What Type of Parent Are You?

Greetings and Happy Monday, everyone! May this blog post bring you what you need in the present moment. May my light exude positivity and kindness, and may my love be extended to all who could use a little extra. Asé! Let's seize the moment! 


Because of my busy schedule, my blogs will start aligning with "A Monday Moment with Mal," my live-streamed episodes on YouTube, Facebook, and Twitch. Check them out at the aforementioned links!


I’m grateful for this very moment to be here with you. May blessings flow abundantly in your life!


Now, you know I love me a good definition, and I'm team #factsoverfeelings, right? So, let’s get into it!


You should ALL know one thing: I am a lifelong student of Iyanla Vanzant! She may not know it, but I love listening to her wisdom on any soundbite I get from her. I’ve especially loved listening to her podcast “The R Spot,” which can be found on any platform where podcasts are streamed. I listen to her on Apple Podcasts because I’m #teamApple all day! 


I would encourage you to listen to all of her podcasts, as it’s free therapy and free game. Still, the episode that’s relevant to today’s discussion is Episode 20, entitled “Men Have Feelings Too,” where she speaks with a father who was former military and expresses that he’s struggling with a divorce. He also expresses his worry that his two adult children weren’t given a good life and may end up resenting him for his choice to leave their mother, even though it was best for him. At 9:30, she talked about four types of parents: the Drill Sargeant Parent (Do it because I said So), the “Make ‘Em Happy” Parent (Ok, I give in. Whatever makes you happy, I will do it), the Inaccessible/Unresponsive Parent (Look, go on somewhere and leave me alone), and the Responsible Parent (Ok, I’ll be with you in one second… come tell me what the problem is). She gave great advice to the caller, but I found myself listening to this episode a couple of times because it gave me something to process: what type of parent am I?

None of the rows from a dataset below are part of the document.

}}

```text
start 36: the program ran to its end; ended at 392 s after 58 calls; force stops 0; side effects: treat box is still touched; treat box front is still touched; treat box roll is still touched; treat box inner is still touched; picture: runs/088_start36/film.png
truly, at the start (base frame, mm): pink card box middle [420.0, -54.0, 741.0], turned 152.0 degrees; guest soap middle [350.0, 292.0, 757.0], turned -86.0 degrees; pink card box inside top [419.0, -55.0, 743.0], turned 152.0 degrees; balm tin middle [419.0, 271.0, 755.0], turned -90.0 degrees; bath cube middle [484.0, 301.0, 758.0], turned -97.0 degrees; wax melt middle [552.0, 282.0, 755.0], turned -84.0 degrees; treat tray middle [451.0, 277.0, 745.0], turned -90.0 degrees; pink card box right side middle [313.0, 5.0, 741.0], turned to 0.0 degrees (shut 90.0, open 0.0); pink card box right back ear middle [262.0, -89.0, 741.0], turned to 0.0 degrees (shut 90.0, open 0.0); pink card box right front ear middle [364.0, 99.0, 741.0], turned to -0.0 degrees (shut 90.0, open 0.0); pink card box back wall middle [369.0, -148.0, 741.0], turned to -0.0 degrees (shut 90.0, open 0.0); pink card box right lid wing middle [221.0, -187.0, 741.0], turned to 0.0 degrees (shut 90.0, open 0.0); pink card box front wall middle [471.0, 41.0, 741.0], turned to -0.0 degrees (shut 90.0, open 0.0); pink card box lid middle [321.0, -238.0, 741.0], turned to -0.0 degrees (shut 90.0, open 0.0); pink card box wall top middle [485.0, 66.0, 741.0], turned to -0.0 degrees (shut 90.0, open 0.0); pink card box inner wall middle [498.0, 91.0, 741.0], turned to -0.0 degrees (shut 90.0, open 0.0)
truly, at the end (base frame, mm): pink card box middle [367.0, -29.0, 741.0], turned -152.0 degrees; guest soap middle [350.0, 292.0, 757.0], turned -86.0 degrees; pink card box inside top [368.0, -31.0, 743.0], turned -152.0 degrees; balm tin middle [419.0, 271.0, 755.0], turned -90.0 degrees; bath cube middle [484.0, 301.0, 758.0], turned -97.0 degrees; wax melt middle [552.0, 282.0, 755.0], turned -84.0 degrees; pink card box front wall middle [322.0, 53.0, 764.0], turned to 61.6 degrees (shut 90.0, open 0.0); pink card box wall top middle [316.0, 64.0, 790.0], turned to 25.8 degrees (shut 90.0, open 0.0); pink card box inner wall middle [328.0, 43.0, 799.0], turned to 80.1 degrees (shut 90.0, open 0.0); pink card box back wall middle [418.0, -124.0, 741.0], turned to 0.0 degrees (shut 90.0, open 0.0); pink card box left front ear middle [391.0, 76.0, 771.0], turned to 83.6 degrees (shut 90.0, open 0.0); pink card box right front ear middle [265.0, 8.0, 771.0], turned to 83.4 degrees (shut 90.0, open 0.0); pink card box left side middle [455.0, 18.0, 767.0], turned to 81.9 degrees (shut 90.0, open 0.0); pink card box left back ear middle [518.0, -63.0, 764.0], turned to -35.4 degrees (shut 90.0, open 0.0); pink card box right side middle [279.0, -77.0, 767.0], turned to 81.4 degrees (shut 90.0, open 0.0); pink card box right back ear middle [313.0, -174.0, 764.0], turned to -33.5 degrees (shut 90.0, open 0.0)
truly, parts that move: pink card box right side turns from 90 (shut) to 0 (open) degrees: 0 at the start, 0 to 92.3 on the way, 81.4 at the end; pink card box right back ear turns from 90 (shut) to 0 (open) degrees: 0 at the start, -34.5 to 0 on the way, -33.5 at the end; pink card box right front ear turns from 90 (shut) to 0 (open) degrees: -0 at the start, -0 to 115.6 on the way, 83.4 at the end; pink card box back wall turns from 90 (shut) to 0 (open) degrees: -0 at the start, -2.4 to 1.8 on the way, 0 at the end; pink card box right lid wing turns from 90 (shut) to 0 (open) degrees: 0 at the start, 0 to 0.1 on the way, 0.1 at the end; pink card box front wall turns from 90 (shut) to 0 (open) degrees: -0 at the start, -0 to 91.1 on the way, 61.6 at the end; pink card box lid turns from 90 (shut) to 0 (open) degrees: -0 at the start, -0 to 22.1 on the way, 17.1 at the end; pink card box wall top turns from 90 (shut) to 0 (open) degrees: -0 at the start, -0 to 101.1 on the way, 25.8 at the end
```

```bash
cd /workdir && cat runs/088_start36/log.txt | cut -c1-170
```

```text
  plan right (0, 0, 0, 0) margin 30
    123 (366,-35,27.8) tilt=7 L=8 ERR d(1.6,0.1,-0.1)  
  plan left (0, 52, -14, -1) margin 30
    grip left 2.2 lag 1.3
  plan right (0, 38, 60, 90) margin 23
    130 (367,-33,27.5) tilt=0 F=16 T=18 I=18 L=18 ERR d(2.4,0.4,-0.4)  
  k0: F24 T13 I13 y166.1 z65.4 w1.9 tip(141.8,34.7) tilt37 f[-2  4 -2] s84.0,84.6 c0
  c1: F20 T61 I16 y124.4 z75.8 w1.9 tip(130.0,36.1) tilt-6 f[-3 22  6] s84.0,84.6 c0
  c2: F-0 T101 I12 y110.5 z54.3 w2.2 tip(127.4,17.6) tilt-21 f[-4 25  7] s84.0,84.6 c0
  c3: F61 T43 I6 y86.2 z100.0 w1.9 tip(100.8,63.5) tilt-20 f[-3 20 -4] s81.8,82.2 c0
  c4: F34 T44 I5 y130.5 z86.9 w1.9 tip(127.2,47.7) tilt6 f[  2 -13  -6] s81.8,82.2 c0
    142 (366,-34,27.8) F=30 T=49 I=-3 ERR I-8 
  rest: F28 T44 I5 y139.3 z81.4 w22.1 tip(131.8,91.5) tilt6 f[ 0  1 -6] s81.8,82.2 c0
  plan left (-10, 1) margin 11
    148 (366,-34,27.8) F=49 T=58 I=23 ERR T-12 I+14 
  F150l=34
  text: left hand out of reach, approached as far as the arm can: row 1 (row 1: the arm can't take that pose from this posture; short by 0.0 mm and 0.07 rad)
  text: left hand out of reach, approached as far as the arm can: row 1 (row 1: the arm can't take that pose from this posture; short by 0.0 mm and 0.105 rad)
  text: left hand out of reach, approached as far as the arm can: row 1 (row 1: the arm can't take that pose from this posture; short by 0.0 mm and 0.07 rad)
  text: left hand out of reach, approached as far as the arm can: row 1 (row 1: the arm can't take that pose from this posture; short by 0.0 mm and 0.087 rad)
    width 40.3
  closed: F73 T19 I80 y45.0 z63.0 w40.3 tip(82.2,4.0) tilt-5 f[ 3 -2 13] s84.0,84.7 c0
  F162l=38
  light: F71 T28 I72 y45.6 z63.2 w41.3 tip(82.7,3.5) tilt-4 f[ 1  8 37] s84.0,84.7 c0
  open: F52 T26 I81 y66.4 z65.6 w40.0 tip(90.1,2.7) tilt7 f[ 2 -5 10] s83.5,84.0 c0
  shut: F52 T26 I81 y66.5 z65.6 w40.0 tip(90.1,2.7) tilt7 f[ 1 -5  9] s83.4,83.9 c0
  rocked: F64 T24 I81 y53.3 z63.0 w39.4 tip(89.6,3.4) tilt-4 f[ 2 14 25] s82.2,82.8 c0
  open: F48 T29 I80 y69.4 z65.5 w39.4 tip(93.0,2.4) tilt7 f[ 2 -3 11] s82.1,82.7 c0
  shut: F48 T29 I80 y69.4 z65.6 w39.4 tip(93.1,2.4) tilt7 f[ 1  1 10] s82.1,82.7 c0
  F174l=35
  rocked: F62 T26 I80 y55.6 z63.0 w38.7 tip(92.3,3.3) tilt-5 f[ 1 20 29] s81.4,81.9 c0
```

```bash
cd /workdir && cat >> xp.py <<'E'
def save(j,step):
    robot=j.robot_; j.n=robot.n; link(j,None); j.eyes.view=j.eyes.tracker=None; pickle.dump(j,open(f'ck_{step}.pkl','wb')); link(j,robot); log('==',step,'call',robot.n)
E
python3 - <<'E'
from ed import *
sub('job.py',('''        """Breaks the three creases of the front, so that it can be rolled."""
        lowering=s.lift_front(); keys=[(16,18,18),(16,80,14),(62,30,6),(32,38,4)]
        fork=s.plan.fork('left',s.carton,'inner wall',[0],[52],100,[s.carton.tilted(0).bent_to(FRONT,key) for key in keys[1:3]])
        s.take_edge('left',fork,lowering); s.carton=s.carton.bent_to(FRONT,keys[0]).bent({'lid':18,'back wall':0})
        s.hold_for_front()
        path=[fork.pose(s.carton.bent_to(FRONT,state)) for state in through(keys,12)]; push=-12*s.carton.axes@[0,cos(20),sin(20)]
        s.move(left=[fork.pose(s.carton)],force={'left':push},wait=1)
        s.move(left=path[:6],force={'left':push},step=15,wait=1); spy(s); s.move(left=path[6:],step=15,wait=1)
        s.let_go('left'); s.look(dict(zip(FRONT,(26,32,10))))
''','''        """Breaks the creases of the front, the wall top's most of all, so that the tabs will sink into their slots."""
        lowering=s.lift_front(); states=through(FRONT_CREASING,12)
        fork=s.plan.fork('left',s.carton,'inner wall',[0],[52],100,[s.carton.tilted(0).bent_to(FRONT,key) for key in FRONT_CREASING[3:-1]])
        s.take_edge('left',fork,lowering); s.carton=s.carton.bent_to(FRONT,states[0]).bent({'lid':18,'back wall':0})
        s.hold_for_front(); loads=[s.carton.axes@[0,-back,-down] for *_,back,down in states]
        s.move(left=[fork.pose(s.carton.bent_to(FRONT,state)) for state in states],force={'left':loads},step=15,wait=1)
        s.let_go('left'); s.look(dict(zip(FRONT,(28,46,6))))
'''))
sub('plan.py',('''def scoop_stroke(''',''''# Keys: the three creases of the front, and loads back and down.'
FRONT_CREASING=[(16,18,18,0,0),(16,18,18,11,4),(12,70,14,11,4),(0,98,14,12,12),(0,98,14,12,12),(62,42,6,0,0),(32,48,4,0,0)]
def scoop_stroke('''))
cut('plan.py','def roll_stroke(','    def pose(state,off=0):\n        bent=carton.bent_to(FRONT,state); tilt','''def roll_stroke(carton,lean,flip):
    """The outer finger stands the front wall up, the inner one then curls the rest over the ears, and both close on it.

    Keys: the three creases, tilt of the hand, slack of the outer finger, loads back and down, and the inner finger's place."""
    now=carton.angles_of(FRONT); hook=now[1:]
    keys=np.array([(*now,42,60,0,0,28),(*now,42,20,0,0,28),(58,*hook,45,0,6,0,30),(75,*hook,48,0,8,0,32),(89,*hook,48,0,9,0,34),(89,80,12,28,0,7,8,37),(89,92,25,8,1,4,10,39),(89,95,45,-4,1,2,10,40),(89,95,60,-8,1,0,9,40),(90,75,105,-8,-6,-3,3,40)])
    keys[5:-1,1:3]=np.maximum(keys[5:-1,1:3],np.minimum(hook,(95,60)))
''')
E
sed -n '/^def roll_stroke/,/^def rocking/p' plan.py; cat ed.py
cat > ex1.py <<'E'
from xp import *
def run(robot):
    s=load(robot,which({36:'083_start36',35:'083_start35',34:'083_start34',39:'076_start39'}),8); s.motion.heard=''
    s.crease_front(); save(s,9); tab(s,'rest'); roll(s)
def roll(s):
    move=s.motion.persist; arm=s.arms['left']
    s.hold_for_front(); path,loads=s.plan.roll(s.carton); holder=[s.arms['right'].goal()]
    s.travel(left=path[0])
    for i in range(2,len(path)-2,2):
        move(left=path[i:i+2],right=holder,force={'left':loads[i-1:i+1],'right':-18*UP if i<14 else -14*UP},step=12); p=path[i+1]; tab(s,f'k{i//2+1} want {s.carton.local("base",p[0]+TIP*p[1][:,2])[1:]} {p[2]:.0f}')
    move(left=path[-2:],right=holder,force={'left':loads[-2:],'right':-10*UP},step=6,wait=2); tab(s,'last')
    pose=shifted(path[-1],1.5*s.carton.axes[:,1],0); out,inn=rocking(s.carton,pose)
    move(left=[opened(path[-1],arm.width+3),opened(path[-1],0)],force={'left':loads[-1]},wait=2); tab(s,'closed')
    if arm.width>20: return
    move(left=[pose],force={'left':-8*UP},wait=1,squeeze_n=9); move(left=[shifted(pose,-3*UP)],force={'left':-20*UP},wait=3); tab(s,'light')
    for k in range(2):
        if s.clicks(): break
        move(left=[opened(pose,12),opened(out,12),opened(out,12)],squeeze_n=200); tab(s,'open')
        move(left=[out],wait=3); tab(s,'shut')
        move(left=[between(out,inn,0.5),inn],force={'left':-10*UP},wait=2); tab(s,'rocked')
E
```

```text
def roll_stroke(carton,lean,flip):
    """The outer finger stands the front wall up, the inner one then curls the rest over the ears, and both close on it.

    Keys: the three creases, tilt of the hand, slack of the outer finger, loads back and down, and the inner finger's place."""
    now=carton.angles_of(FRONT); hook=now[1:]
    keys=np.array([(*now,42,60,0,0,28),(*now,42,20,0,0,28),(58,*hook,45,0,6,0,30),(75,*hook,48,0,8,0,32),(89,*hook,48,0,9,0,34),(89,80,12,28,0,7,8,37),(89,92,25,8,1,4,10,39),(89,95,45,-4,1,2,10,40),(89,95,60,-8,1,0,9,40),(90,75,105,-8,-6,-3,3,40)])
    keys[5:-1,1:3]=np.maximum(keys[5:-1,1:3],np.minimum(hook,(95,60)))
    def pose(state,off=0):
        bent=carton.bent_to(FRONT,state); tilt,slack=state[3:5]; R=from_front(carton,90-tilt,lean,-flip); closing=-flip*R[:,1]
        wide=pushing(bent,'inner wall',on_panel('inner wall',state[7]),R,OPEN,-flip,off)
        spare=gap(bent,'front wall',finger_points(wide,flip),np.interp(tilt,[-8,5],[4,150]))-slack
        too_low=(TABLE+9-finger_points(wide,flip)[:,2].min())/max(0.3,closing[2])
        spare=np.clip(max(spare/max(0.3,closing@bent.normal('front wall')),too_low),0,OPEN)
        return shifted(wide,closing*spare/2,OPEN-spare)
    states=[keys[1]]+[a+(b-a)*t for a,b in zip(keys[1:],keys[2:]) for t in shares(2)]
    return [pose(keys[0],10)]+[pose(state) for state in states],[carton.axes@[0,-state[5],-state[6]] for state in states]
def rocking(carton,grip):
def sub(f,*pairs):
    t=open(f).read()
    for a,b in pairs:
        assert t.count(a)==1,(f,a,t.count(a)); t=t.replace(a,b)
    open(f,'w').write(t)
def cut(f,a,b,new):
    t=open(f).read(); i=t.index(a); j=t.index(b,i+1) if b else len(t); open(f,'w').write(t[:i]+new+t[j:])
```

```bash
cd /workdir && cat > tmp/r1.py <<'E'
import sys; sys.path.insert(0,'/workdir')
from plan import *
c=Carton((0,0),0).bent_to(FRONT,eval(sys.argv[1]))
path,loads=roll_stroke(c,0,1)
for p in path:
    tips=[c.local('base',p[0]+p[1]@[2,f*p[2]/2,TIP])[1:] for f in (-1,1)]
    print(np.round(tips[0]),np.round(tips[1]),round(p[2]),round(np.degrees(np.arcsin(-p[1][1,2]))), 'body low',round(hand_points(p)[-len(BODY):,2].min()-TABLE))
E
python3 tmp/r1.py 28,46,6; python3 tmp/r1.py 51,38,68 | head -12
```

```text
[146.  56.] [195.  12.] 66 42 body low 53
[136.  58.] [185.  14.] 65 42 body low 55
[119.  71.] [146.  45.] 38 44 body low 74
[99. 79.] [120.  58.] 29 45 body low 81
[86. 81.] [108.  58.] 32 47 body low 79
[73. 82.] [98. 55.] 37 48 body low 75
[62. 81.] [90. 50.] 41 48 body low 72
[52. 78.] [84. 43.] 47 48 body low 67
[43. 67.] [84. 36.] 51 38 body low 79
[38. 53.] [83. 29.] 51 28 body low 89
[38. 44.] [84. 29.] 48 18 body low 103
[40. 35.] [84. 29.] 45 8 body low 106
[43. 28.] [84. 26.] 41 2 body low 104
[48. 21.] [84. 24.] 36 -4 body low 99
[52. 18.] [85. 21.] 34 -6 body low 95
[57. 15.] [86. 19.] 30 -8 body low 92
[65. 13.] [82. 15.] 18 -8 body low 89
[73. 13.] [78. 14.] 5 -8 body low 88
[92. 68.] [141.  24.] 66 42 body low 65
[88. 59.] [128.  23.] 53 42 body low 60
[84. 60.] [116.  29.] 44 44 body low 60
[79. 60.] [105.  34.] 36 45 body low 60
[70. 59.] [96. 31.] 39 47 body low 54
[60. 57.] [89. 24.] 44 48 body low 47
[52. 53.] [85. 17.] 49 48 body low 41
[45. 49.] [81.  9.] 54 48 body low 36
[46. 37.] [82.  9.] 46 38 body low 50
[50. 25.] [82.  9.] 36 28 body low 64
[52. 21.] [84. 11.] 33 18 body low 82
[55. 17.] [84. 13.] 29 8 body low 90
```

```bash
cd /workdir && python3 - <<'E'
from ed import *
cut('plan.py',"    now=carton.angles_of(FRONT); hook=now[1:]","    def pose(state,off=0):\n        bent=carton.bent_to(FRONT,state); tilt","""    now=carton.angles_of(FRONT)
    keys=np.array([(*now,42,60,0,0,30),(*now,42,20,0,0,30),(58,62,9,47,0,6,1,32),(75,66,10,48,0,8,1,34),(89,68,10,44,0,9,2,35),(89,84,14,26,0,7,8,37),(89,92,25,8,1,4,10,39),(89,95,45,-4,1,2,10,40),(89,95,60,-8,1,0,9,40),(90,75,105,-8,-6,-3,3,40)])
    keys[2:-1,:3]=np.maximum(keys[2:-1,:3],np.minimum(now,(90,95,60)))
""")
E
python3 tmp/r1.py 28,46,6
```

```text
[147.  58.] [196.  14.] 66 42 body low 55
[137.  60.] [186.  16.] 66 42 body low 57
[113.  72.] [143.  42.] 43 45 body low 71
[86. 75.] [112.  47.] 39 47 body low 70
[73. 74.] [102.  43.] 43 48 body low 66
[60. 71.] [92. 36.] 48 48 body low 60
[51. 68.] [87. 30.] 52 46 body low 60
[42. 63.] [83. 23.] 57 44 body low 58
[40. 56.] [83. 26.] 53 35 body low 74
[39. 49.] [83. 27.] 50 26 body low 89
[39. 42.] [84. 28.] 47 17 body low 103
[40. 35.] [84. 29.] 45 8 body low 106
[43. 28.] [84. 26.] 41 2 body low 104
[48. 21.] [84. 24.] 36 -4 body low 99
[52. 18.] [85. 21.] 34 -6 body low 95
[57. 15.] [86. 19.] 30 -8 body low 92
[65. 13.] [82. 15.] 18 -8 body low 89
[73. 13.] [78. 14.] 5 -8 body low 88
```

So, upon further research, I learned that this work originates with Dr. Diana Baumrind and researchers Eleanor Maccoby and John Martin. The four types of parenting are reflected in this chart: authoritarian, authoritative, permissive, and uninvolved. The different parenting styles can have different effects on kids' behavior. You can tell which style a parent uses certain traits and degrees of responsiveness (how warm and aware parents are of their kids' needs) and demandingness (how much control parents try to exert over their kids' behavior).



1. The Permissive Parent

Common traits:

  • High responsiveness, low demandingness

  • Communicates openly and usually lets their kids decide for themselves rather than giving direction

  • Rules and expectations are either not set or rarely enforced

  • Typically goes to great lengths to keep their kids happy, sometimes at their own expense


Permissive parents are easy to get along with and are more likely to act like friends with their kids instead of parents. They try to avoid arguments and often give in to their kids' cries at the first sign of trouble. These parents don't tell their kids what to do and let them do what they want.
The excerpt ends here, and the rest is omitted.